The last remaining Catholic adoption agency in England and Wales has renewed its battle to stay open.
Catholic Care, which serves the dioceses of Leeds, Middlesbrough and Hallam, wants to continue its policy of assessing only married heterosexuals and single people as potential adopters and foster parents.
The Charity Commission has twice rejected its applications to change its statutes to allow this on the grounds that such a policy was unjustly discriminatory towards homosexual couples and in breach of both European and British equality and human rights laws.
But lawyers acting for the agency have challenged the legality of the Commission’s position, saying its interpretation of the law was simply “wrong”.
They have lodged an appeal against the Commission’s decision and have also accused Commissioners of effectively ignoring a ruling in favour of the agency by a High Court judge in March.
The appeal will focus primarily on whether the Commission was correct in dismissing the arguments of Mr Justice Michael Briggs when he supported the agency’s application.
Sir Michael had also been severely critical of the regulator’s stance, describing it as “neither logical, rational, purposive nor responsive to any reasonable linguistic interpretation”. He ordered the Commission to reconsider its position and to pay the costs of the case.
Benjamin James of London-based Bircham Dyson Bell Solicitors, representing the agency, said the Commission was wrong to reject the application of Catholic Care in the light of Sir Michael’s ruling.
“The Commission was wrong in its decision,” he said. “The Charity Tribunal will request that the Charity Commission responds within 28 days. Once the Commission has responded there will be a directions hearing deciding how the case will be managed.
“The actual appeal is on whether the Charity Commission correctly interpreted Sir Michael’s judgment.”
Catholic Care is the only Catholic adoption agency of 11 in England and Wales to continue to fight through the courts regulations passed in 2007 to prohibit discrimination against gay people in the provision of goods and services. The other agencies have either broken from the Church or closed down.
Before the regulations went into effect last year the Catholic adoption agencies annually found new homes for about 250 children, many of them categorised as “difficult to place”. Catholic Care dealt with about 10 children a year.

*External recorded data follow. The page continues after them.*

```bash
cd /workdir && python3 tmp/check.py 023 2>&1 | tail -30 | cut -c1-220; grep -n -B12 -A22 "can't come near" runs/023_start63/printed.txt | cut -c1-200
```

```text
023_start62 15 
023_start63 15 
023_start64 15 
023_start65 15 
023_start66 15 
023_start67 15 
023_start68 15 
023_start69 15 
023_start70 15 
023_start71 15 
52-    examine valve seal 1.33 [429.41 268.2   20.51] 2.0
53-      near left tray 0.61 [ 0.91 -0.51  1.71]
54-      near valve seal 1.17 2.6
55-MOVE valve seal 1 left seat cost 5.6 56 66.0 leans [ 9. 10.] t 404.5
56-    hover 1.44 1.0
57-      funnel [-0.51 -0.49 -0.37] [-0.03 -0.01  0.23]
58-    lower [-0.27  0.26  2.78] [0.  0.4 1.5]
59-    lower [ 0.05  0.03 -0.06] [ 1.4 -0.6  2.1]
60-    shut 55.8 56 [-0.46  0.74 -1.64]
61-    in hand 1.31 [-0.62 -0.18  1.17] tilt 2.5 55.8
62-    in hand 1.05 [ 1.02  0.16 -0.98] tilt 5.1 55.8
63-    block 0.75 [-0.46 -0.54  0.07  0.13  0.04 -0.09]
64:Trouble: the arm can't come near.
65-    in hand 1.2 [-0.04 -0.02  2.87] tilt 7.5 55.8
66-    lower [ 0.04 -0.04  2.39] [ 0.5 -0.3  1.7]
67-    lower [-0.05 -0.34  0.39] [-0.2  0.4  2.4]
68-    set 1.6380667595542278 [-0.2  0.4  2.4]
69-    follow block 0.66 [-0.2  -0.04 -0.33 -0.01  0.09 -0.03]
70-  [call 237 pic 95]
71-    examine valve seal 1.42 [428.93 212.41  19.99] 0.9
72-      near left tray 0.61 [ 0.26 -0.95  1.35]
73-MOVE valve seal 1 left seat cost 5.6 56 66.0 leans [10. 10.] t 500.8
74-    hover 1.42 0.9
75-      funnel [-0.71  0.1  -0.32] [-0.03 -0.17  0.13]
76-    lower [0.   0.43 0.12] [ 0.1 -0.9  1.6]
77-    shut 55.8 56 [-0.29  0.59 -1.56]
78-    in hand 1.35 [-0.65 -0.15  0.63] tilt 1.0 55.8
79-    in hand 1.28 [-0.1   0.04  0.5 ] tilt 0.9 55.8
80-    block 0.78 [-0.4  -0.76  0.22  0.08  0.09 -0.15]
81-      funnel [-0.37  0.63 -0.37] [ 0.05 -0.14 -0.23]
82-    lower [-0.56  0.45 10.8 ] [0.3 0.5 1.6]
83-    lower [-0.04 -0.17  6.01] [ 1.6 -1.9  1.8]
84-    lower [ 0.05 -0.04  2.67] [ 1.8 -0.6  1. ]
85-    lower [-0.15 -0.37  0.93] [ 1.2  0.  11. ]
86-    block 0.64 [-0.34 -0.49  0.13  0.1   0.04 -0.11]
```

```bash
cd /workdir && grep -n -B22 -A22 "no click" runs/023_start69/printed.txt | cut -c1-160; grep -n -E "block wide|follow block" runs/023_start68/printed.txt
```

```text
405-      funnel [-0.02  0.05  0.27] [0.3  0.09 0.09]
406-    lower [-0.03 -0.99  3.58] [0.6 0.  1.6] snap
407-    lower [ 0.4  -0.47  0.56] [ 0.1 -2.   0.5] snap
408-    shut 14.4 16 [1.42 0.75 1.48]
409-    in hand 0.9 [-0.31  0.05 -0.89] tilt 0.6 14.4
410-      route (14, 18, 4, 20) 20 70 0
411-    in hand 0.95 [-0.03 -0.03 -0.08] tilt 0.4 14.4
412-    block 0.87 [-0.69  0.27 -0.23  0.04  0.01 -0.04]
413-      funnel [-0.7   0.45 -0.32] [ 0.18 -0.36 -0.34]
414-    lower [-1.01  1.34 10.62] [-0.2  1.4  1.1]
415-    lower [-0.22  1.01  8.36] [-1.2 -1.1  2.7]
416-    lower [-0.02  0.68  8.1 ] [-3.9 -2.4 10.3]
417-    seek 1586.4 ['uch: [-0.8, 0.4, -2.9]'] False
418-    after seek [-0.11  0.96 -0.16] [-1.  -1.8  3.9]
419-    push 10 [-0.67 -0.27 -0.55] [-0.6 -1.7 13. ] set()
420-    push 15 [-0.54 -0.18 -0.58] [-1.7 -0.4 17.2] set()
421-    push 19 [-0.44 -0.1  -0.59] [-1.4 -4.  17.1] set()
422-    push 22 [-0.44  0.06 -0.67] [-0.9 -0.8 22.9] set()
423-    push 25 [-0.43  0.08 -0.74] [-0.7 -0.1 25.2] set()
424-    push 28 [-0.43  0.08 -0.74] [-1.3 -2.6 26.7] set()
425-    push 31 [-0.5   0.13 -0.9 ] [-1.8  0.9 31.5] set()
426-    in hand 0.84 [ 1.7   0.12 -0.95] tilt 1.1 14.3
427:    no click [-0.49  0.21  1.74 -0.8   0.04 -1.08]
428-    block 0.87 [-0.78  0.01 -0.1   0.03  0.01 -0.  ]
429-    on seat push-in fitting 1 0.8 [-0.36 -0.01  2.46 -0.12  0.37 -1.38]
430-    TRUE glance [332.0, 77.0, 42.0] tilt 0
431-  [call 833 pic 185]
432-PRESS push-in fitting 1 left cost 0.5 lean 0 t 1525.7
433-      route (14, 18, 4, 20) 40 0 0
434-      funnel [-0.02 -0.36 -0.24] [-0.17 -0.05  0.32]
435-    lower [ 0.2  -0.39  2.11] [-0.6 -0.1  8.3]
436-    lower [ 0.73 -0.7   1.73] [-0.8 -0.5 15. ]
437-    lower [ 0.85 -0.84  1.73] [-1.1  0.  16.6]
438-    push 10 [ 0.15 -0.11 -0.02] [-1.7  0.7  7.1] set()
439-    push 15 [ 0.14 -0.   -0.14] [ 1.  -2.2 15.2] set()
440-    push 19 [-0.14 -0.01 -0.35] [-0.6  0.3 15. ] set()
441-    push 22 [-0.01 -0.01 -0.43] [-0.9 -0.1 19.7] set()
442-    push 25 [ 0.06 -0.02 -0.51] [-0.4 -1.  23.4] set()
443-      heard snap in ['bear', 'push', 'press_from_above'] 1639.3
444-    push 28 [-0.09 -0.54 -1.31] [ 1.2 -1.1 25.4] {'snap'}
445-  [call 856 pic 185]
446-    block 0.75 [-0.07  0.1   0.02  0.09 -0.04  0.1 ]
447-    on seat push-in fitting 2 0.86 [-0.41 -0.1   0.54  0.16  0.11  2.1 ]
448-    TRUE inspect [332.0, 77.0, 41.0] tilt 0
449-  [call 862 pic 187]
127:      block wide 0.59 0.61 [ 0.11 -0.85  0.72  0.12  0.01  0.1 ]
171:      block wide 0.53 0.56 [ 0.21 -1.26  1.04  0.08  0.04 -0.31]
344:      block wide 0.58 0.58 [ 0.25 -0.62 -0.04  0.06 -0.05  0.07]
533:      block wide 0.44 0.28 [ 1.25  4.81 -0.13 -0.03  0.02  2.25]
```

In the last three years there has been just one recorded instance of a gay couple approaching a Catholic agency and the pair were referred elsewhere.
Lawyers for Catholic Care are arguing that Section 193 of the 2010 Equality Act, which incorporates the 2007 Sexual Orientation Regulations (SORs), allows limited discrimination in pursuit of charitable objectives.
The law, which came into force on Friday last week, says charities can discriminate if their actions represent a “proportionate means of achieving a legitimate aim or for the purpose of preventing or compensating a disadvantage” linked to a charity’s characteristics.
Catholic Care understands this to mean that it can both comply with the law and operate according to Catholic teaching that gay adoption is “gravely immoral”.
But rejecting the agency’s application and the March ruling of the High Court, Andrew Hind, the chief executive of the Charity Commission, argued that such “discrimination can only be permitted in the most compelling circumstances”.
He acknowledged that Catholic Care provided a “quality, high-value adoption service”, but he also said that he believed that the agency’s demise would not matter because the numbers of children it dealt with were small and that these could be placed with “prospective parents through other channels”.
“Discrimination on the ground of sexual orientation is a serious matter because it departs from the principle of treating people with equal respect,” he said in his ruling published in August.
The position of the Commission has been vociferously supported by the Equality and Human Rights Commission and by gay and secularist groups.
Last month Bishop Arthur Roche of Leeds was named as a candidate for “Bigot of the Year” by Stonewall, the campaigning gay rights organisation, for encouraging Catholic Care to fight the SORs through the courts.
His nomination came just days after Pope Benedict XVI alluded to the fate of the Catholic adoption agencies when, in a speech in Westminster Hall, he appealed to British politicians to permit the Church to serve the common good in accordance with its own teachings.
The Pope said that laws requiring “Christians to act against their conscience” were “worrying signs of failure to appreciate not only the rights of believers to freedom of conscience and freedom of religion but also the legitimate role of religion in the public square”.